Franchising offers another advantage: the vast network. Because your order volume is small, you will pay more per item if you own a business.

A network of franchises can purchase goods at deep discounts by purchasing in bulk. To negotiate deals for all franchisees, the parent company can leverage the network’s size, and, in this way, every franchise will see lower operating costs due to lower goods prices.

8 Cons of Buying a Franchise

We know what you’re thinking, “this franchise opportunity already looks too good to let it pass.” However, looking at the cons is as necessary as the pros and before you make any decision, take your time to notice if any of the ones below will restrain you from what you are thinking is a great business.

  • The initial investment is usually high. 

The initial investment, especially for large-name franchises, can be pretty high, depending on your choice.

Many franchises can be affordable for everyone’s budget, but it is hard to say if those will interest you or be a good alternative for what you’re trying to achieve.

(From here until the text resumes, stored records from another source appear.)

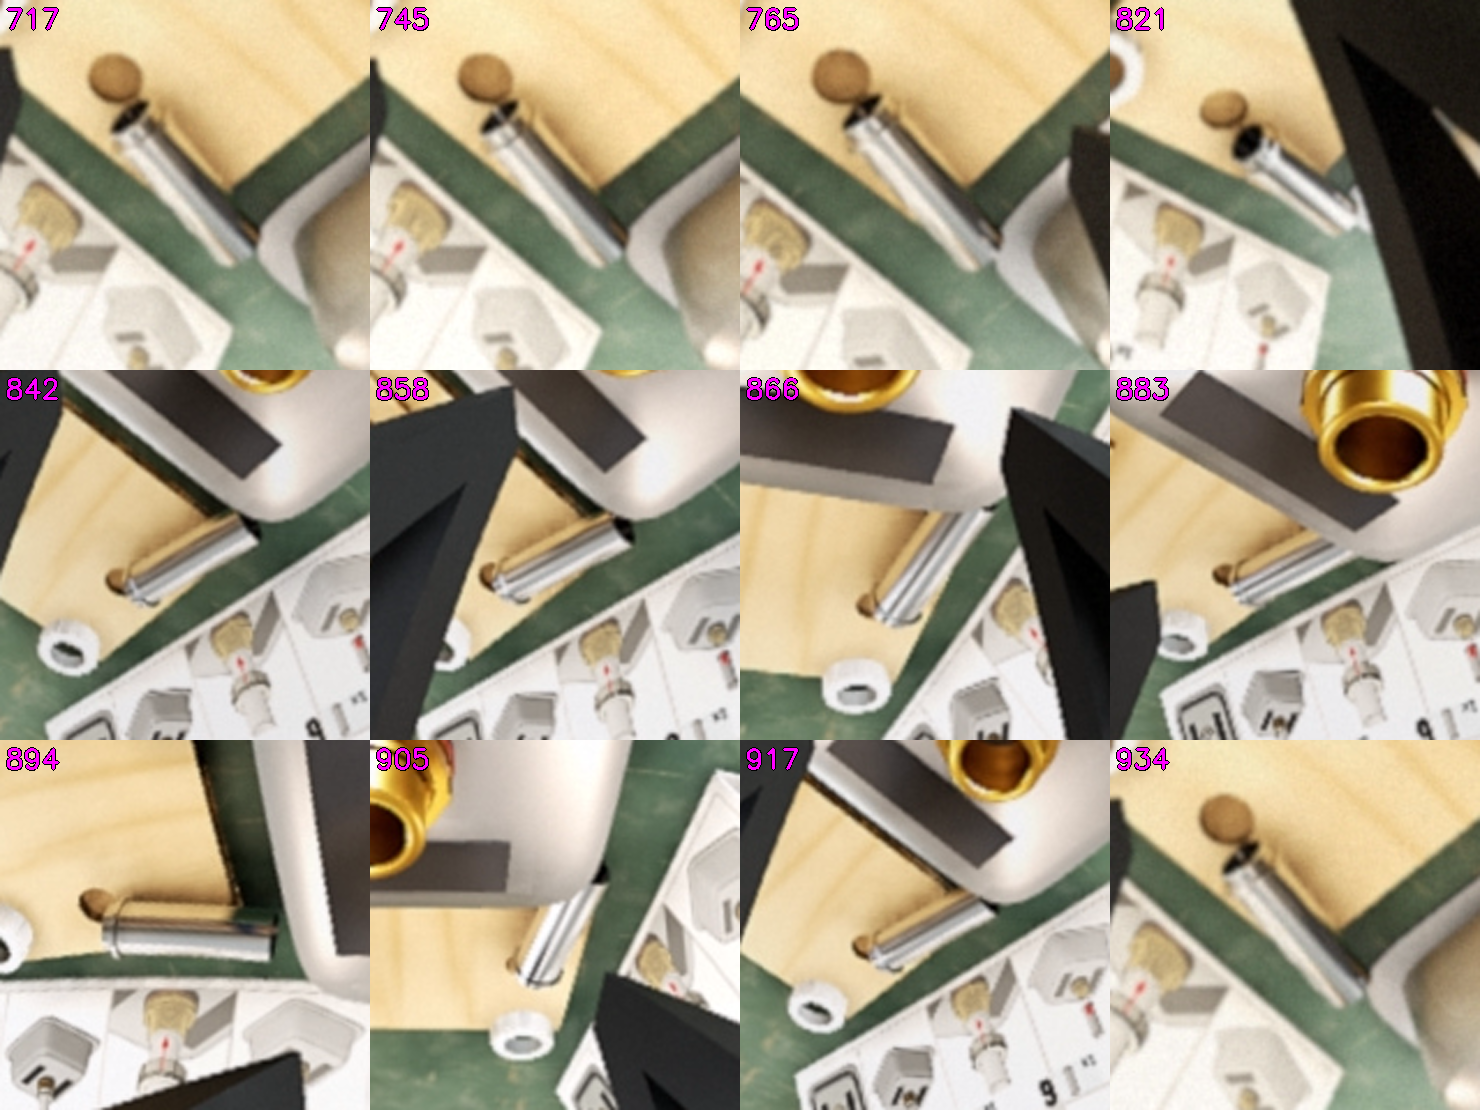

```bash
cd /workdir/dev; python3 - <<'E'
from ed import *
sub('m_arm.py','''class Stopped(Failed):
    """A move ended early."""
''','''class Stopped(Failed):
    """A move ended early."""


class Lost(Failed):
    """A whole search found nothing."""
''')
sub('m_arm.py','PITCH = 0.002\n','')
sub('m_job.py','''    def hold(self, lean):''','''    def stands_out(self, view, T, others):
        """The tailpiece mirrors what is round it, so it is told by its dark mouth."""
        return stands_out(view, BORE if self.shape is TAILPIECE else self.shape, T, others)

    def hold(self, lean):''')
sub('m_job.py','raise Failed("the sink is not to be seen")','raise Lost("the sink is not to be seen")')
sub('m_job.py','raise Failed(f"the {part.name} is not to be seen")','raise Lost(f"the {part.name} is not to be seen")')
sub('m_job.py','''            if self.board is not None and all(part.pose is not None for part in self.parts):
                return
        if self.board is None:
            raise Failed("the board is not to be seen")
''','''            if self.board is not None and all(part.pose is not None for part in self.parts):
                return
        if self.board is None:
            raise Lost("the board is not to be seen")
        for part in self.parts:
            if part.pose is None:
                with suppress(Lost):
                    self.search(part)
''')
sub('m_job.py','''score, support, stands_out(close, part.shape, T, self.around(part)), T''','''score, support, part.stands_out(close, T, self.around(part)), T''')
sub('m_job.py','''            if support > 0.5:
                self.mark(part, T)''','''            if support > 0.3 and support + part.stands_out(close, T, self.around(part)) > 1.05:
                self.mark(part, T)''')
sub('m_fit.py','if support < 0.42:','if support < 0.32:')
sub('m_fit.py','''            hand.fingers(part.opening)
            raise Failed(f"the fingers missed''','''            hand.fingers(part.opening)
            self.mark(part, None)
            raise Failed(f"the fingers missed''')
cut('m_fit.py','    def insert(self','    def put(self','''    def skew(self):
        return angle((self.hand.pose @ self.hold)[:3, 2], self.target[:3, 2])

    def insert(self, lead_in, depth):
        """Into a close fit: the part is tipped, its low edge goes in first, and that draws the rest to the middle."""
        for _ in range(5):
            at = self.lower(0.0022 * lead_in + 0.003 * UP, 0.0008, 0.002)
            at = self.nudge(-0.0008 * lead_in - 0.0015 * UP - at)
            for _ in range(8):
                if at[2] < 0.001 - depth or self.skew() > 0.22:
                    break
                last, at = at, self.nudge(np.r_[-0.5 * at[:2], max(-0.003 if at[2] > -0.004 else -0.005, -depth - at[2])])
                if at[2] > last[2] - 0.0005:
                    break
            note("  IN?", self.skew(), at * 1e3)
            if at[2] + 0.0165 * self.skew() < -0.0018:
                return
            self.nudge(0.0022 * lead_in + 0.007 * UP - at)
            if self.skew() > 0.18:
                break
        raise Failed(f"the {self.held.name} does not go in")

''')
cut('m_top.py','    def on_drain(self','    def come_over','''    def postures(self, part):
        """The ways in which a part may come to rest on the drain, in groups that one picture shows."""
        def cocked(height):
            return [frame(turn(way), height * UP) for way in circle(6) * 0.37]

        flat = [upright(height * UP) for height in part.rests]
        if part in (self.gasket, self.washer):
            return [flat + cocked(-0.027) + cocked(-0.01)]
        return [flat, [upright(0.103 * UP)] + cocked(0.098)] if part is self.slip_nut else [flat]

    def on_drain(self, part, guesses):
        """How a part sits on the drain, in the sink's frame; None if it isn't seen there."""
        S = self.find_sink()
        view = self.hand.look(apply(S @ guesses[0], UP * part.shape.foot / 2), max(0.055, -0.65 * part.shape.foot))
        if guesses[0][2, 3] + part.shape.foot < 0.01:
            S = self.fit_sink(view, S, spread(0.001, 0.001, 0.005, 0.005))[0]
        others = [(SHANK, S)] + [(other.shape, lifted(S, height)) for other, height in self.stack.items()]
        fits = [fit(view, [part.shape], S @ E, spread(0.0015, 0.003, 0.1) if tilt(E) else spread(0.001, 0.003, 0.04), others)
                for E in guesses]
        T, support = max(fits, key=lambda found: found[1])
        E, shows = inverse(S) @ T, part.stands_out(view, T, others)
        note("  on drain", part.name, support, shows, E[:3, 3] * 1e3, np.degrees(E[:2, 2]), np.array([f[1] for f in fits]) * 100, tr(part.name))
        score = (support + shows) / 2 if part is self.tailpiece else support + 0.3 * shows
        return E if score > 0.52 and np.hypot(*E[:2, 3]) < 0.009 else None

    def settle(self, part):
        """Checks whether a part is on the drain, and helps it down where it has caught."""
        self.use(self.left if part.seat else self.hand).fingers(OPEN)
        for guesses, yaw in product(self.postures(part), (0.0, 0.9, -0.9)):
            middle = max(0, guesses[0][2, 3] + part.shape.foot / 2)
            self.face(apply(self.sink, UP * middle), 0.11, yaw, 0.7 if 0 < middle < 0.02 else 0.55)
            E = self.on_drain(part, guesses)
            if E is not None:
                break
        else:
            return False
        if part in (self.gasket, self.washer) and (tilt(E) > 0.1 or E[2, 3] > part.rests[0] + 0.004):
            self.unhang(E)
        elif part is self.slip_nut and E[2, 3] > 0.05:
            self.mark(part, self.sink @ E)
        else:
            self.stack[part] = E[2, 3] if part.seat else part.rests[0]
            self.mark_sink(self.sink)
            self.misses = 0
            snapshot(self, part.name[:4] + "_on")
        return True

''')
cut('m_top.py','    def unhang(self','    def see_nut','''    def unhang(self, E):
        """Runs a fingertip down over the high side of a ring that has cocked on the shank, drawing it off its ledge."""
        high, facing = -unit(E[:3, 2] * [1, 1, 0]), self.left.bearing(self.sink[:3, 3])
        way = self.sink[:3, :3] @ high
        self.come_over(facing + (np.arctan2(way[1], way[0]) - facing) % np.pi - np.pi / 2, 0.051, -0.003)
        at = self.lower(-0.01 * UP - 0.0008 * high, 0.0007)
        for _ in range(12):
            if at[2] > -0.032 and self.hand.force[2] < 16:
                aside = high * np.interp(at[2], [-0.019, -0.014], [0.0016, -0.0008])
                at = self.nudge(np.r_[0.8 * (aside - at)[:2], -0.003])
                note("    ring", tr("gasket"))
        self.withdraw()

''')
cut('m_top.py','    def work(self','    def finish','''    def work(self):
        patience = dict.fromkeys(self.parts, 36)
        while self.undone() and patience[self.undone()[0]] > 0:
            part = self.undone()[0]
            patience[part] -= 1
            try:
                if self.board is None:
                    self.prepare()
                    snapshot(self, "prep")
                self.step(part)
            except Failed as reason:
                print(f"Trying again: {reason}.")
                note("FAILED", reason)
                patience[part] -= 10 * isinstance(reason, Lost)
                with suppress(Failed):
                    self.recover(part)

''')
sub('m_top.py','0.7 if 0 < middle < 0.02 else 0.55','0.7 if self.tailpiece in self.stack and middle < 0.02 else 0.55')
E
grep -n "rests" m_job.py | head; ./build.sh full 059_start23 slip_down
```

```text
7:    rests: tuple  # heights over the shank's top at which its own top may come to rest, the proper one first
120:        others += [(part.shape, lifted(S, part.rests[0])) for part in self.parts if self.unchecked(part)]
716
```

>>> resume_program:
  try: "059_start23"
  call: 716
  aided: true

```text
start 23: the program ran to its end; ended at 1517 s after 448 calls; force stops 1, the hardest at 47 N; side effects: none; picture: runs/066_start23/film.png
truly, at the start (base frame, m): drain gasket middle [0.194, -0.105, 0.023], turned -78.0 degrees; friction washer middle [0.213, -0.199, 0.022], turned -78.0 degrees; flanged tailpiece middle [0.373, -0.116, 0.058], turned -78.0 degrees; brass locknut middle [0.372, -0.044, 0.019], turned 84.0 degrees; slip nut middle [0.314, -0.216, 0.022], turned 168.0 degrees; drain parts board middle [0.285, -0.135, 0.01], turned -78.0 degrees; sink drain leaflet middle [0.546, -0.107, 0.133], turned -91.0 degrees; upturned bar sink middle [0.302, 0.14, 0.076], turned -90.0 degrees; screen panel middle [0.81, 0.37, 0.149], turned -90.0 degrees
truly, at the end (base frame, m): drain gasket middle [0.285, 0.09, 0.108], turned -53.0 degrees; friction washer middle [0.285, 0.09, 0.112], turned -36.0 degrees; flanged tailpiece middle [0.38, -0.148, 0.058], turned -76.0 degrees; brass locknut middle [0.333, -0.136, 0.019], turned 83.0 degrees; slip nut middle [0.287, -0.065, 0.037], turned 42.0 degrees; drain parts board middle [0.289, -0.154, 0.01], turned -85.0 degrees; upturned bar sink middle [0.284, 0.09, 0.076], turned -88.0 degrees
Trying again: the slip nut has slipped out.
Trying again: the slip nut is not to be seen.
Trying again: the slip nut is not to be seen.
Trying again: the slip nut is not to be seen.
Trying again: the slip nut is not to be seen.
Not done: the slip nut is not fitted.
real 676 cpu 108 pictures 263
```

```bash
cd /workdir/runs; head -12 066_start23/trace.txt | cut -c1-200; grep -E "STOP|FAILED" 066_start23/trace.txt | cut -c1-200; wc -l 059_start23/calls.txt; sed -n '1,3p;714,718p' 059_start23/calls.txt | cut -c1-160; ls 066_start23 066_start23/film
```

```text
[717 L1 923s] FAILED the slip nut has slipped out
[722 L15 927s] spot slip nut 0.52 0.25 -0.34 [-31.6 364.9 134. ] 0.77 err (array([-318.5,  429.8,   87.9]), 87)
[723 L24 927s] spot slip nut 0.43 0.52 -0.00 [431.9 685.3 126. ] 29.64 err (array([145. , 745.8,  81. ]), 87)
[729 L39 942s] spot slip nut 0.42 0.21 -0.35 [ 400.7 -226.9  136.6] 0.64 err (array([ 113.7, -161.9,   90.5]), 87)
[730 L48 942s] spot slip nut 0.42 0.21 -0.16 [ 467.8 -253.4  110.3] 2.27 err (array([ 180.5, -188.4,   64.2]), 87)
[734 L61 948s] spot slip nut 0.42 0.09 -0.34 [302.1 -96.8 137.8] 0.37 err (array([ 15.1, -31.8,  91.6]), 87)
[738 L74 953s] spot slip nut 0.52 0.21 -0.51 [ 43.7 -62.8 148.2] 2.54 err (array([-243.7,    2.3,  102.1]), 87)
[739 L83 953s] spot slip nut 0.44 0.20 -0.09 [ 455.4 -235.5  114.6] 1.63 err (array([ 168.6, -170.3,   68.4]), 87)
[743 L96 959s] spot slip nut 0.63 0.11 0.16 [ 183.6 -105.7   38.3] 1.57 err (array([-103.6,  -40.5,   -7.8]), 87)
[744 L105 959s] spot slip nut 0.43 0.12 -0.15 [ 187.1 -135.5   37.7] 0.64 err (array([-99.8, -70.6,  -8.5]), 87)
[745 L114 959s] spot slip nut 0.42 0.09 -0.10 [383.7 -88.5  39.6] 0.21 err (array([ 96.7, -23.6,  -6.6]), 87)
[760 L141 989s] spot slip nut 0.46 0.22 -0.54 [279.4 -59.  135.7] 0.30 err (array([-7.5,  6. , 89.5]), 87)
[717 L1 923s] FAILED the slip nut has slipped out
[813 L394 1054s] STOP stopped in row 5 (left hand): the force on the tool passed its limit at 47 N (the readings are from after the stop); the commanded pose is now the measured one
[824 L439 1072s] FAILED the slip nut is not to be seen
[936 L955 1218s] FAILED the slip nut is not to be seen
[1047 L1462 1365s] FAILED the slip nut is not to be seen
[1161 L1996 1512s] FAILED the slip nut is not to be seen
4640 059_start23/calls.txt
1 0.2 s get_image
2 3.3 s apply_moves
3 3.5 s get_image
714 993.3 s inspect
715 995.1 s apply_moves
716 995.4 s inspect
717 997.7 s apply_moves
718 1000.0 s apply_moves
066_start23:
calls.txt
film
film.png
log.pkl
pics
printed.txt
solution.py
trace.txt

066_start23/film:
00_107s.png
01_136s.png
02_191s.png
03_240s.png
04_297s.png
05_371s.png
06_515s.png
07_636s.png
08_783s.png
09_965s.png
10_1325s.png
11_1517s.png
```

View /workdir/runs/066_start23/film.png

Also, pay attention to the monthly royalty fees some franchisors charge franchisees as you do your research.

The royalty fee typically amounts to 4-6 percent of your gross sales revenue. It reduces your profit potential, but remember (at the same time) that not all franchises require royalty fees.

The cleaning service franchise MaidPro has no required marketing spend or weekly royalty fees.

On the other hand, the leather, plastic, and vinyl restoration franchise Fibrenew, on the other hand, offers a flat-rate royalty system that doesn’t require franchisees to report on finances (so that you can see some of the differences in this aspect).

  • Your creativity can be limited. 

Franchisees are limited in their creativity because franchises have a predetermined brand.

This means that franchisees cannot alter, change, or add to their company’s business model. Due to the predetermined business model, there are restrictions on where you can operate and what products you may sell.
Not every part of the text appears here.